Dictyonema pectinatum

Scientific classification
- Kingdom: Fungi
- Division: Basidiomycota
- Class: Agaricomycetes
- Order: Agaricales
- Family: Hygrophoraceae
- Genus: Dictyonema
- Species: D. pectinatum
- Binomial name: Dictyonema pectinatum Dal-Forno, Yánez & Lücking (2012)

= Dictyonema pectinatum =

- Authority: Dal-Forno, Yánez & Lücking (2012)

Species of lichen

Dictyonema pectinatum is a species of lichen in the family Hygrophoraceae. It is a basidiolichen—a lichen whose fungal partner belongs to the Basidiomycota rather than the more typical Ascomycota. The species was discovered and described in 2012 from specimens found growing on the bark of introduced guava trees in the humid highlands of Santa Cruz Island in the Galápagos. It forms thin, dark olive-green films that appear as neatly arranged, glossy threads lying side-by-side like combed cloth when viewed under magnification. The lichen is known only from a small area of the Galápagos and appears to depend entirely on non-native guava trees for its habitat.

==Taxonomy==

Dictyonema pectinatum was described as new to science in 2012 by Manuela Dal Forno, Alba Yánez and Robert Lücking during a survey of Galápagos lichens. The specific epithet, pectinatum (Latin for "combed"), refers to the unusually even, parallel arrangement of its microscopic filaments.

The holotype was collected on Santa Cruz Island (Galápagos) at roughly 470 m elevation, on the smooth bark of an introduced guava (Psidium guajava) tree. The species is morphologically and anatomically distinct from other members of the genus, especially D. schenkianum, with which it was formerly confused. Like others in Dictyonema, D. pectinatum partners with a filamentous cyanobacterium of the genus Rhizonema, but its fungal sheath and growth form set it apart.

==Description==

Viewed in the field the lichen forms a thin, dark olive‑green film that sits flush against the bark. Under a hand lens the surface resolves into countless glossy threads (called fibrils) that lie side‑by‑side so neatly that the thallus—the lichen's body—resembles cloth that has been combed in one direction. Each fibril is built around a chain of cyanobacterial cells (photobiont trichome); the fungus wraps the chain in a transparent jacket of intricately interlocking cells. These fungal cells end in tiny bumps, giving the fibril tips a paler, frost‑like appearance. The individual cyanobacterial cells are 16–21 μm wide but only 5–9 μm tall, an unusual, flattened geometry that helps distinguish the species under the microscope.

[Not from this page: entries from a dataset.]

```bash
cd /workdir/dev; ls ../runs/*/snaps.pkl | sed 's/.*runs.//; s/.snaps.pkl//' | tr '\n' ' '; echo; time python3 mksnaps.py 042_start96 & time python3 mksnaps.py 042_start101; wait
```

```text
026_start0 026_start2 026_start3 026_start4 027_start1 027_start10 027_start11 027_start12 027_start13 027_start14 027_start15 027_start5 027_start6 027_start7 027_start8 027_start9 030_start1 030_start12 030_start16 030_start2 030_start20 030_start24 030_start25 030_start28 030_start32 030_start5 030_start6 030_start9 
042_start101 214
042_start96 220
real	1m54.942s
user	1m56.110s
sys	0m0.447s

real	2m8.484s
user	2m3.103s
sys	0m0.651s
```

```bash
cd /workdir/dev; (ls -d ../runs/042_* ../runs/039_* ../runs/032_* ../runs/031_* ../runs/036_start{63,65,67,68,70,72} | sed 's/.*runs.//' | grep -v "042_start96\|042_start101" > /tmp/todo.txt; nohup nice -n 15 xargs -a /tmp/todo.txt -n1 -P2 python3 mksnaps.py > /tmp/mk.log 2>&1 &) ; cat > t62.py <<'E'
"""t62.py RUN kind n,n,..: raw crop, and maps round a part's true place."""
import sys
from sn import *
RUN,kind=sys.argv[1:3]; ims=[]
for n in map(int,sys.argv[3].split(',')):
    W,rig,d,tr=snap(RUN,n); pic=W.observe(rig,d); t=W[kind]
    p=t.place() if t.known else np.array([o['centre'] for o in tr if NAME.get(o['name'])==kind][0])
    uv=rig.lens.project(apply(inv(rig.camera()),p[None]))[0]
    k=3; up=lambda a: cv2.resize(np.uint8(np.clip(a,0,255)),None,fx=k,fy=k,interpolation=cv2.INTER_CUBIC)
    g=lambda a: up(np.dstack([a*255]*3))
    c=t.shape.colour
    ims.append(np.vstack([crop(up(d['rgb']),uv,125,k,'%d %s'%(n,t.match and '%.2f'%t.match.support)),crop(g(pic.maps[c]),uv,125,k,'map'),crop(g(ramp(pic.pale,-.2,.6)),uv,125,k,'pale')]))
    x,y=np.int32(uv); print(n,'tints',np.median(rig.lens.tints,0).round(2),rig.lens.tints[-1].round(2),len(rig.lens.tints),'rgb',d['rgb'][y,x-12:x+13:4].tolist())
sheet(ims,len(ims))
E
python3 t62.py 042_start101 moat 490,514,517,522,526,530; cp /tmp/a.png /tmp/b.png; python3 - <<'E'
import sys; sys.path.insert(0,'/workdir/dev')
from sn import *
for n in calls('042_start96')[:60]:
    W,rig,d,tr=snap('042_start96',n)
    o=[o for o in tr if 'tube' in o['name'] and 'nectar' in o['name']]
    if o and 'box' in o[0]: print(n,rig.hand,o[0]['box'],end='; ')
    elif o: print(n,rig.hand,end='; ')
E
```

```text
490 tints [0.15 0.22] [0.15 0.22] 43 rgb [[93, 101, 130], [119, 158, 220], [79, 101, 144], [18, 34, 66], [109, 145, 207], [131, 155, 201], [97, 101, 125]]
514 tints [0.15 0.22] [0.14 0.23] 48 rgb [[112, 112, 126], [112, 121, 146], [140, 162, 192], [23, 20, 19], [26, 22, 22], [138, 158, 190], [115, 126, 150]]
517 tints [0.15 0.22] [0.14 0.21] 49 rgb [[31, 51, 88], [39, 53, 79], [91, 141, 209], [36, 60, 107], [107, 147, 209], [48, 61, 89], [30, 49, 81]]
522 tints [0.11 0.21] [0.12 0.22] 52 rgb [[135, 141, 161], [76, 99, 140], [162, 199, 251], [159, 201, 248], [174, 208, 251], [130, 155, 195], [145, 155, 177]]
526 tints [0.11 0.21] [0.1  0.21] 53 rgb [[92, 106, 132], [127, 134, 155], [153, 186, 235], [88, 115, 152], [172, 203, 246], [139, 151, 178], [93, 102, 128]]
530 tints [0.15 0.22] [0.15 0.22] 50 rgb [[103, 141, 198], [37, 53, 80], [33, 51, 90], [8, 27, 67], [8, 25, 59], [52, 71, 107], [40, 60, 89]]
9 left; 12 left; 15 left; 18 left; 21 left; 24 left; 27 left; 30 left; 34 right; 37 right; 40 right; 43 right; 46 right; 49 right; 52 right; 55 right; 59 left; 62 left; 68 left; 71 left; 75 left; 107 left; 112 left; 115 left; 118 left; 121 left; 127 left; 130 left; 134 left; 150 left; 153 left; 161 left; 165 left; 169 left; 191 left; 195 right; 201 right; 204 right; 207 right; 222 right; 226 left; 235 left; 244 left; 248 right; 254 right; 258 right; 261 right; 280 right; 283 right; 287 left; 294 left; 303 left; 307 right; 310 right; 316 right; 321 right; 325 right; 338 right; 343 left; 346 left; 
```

A few pale threads of loose fungal hyphae can occur at the colony margin, but the lichen lacks a true (an un‑lichenised weft from which the thallus expands). Nor have basidiocarps (the spore‑producing fruiting bodies seen in some Dictyonema species) ever been observed, suggesting that D. pectinatum may reproduce mainly by dispersing fragments of its filamentous surface. Chemical spot tests are negative and the species has no distinctive scent or taste.

==Habitat and distribution==

All confirmed collections of Dictyonema pectinatum come from the humid uplands of Santa Cruz Island in the Galápagos archipelago, between roughly 470 and 505 m above sea level. The species carpets the smooth, still‑moist bark of Psidium guajava, an invasive tree that dominates large tracts of secondary forest in the farm zone. Field notes record the lichen on shaded to half‑shaded trunks and branches where persistent mist (garúa) keeps surfaces damp for long periods. No specimens have been found on native trees, on rock, or on soil, and surveys on the neighbouring islands of Isabela and San Cristóbal have so far failed to detect it.

The extremely restricted range, combined with its apparent dependence on a single non‑native phorophyte (substrate tree), suggests that Dictyonema pectinatum is either a recent arrival or a local offshoot that evolved after the introduction of guava to the islands. Its strong affinity for high humidity also explains its confinement to the cloud‑soaked windward slopes of Santa Cruz, where moisture levels remain sufficient even during the drier season.